Eine andere Möglichkeit die Großschreibung des Deutschen zu erklären, ist deshalb die Unterscheidung verbaler und nominaler Gruppen. Hierbei werden nicht die lexikalischen Aspekte, sondern die syntaktische Funktionalität eines Ausdrucks berücksichtigt. So folgen die Kerne nominaler Gruppen, also deren rechter Rand, den Regeln der Großschreibung, sofern sie mit einem Adjektivattribut erweiterbar sind (vgl. Günther/Nünke 2005: 11). Wann immer ein Ausdruck ein Attribut binden kann, schreibt man ihn groß. Die Grundregeln für die Großschreibung heißen deshalb nach Günther und Nünke: 1. „Wenn eine Nominalgruppe attributiv erweitert werden kann, dann wird ihr Kern großgeschrieben“ und 2. „Der Kern ist dabei in der Regel das letzte Element einer Nominalgruppe“ (s. Günther/Nünke 2005: 11). Der Vorteil von der Betrachtung der syntaktischen Funktion von Ausdrücken ist, dass die Handhabung von Substantivierungen und De-Substantivierungen vereinfacht wird. Geübt werden kann dies vor allem mit sog. „Treppengedichten“ (vgl. Günther/Nünke 2005: 13 ff.).

An dieser Regelung wird jedoch kritisiert, dass auch Wörter großgeschrieben werden, die keine funktionale Rektion aufweisen (z.B. „Eis laufen“, s. Bredel/Günther 2006: 211). Zudem kann das alleinige Auftreten von Artikeln ein Kriterium sein, welches die Großschreibung voraussetzt (z.B. „im Weiteren“, s. Bredel/Günther 2006: 211).

Die satzinterne Großschreibung bringt aber auch Vorteile mit sich. Das Deutsche ist sehr beweglich, die einzelnen Satzteile sind sehr flexibel und können, je nach Bedeutungsrelevanz, hervorgehoben werden. Hierfür dient die Großschreibung als Hilfestellung, weil schnell erkannt werden kann, um was für ein Wort es sich jeweils handelt. Somit sind beim Lesen weniger Fixationen und Regressionen nötig. Die Sätze werden gegliedert und grammatische Hinweise werden gegeben. Fast jedes Wort kann durch eine Konversion substantiviert werden. Da andere Sprachen meist nicht so flexibel im Satzbau sind, ist hier eine Strukturierung durch Majuskeln nicht notwendig. Allerdings wird der variable Satzbau anders herum auch nur durch die satzinterne Großschreibung ermöglicht. Beide bedingen sich also gegenseitig. Eine Abschaffung der satzinternen Großschreibung würde demnach eventuell zu Einschränkungen der Syntax führen (vgl. Günther/Nünke 2005: 44 f.).

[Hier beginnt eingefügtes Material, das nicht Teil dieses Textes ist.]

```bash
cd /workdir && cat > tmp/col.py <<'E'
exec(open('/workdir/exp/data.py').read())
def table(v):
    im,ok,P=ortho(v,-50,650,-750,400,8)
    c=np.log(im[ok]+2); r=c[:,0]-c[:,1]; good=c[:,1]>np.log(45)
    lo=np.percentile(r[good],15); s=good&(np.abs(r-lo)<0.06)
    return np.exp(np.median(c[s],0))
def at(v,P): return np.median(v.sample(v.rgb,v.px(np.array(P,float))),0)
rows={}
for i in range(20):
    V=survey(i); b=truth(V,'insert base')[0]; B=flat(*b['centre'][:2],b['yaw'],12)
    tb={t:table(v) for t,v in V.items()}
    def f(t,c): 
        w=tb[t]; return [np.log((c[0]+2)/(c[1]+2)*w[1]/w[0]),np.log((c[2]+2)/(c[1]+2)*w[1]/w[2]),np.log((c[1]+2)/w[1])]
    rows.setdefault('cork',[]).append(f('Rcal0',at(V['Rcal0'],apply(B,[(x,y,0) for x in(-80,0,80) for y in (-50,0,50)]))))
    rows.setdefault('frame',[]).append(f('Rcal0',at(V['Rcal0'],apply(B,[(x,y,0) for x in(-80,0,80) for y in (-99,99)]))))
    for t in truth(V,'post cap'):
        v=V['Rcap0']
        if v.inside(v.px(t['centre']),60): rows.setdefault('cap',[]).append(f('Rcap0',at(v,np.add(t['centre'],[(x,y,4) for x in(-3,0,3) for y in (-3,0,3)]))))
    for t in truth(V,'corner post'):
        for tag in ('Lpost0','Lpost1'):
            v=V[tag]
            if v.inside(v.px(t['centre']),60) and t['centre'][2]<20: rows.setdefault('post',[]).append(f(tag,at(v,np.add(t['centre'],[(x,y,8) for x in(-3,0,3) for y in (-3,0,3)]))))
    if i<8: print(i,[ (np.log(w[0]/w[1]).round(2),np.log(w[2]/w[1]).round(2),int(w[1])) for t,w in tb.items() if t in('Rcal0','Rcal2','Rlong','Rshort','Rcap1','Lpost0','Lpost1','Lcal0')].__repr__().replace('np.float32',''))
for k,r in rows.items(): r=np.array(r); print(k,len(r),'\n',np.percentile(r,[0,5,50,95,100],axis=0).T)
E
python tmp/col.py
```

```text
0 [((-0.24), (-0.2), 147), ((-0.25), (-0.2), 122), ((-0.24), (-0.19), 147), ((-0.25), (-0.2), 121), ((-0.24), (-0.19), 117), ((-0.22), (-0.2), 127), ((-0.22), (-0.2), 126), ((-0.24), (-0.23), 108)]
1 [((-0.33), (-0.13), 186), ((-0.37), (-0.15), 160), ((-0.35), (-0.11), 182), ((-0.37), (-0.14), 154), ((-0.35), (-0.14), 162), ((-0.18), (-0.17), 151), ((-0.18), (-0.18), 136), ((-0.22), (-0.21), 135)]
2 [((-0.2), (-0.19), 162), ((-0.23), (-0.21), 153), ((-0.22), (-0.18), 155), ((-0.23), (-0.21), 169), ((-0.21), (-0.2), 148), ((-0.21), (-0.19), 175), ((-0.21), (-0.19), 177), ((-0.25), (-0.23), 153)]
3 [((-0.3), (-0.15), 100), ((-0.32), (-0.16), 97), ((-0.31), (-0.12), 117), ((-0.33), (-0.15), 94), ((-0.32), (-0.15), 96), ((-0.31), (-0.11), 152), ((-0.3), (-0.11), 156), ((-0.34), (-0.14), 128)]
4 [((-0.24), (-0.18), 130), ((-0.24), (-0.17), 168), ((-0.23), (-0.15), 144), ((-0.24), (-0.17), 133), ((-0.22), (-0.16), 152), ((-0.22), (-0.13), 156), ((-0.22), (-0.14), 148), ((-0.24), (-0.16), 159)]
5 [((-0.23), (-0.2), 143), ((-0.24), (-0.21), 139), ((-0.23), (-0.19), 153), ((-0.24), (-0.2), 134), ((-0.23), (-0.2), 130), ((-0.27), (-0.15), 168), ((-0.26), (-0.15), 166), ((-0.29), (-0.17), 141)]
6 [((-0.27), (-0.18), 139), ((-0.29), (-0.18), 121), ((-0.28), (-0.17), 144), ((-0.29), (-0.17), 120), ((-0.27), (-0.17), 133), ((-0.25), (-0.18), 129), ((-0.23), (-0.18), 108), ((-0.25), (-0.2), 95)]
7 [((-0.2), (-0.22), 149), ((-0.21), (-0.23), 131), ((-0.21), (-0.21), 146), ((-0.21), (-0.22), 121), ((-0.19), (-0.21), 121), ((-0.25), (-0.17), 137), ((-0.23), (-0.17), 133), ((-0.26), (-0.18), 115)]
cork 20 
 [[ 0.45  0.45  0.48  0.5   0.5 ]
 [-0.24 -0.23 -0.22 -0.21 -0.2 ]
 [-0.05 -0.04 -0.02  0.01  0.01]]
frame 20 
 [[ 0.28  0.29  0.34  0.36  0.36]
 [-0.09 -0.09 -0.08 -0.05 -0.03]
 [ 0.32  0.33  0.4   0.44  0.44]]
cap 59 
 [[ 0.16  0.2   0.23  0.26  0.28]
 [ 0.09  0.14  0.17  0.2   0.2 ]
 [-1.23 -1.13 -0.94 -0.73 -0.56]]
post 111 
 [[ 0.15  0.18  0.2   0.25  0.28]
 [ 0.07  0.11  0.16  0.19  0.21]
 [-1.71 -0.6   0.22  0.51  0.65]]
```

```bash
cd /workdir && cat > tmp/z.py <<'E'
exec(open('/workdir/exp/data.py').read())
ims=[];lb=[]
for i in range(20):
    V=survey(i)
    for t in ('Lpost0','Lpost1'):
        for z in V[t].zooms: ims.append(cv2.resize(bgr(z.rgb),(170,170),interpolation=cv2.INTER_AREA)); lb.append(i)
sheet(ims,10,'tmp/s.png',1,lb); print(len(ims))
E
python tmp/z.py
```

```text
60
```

Dies wäre ein erster Ansatz dafür, die satzinterne Großschreibung zu befürworten. Auch wenn man die Entwicklung der Schrift betrachtet, wie sie im Folgenden dargestellt wird, können Argumente für die Schreibung mit Majuskeln gefunden werden, da sie es u.a. ermöglichten, dass mehr Menschen Texte lesen konnten.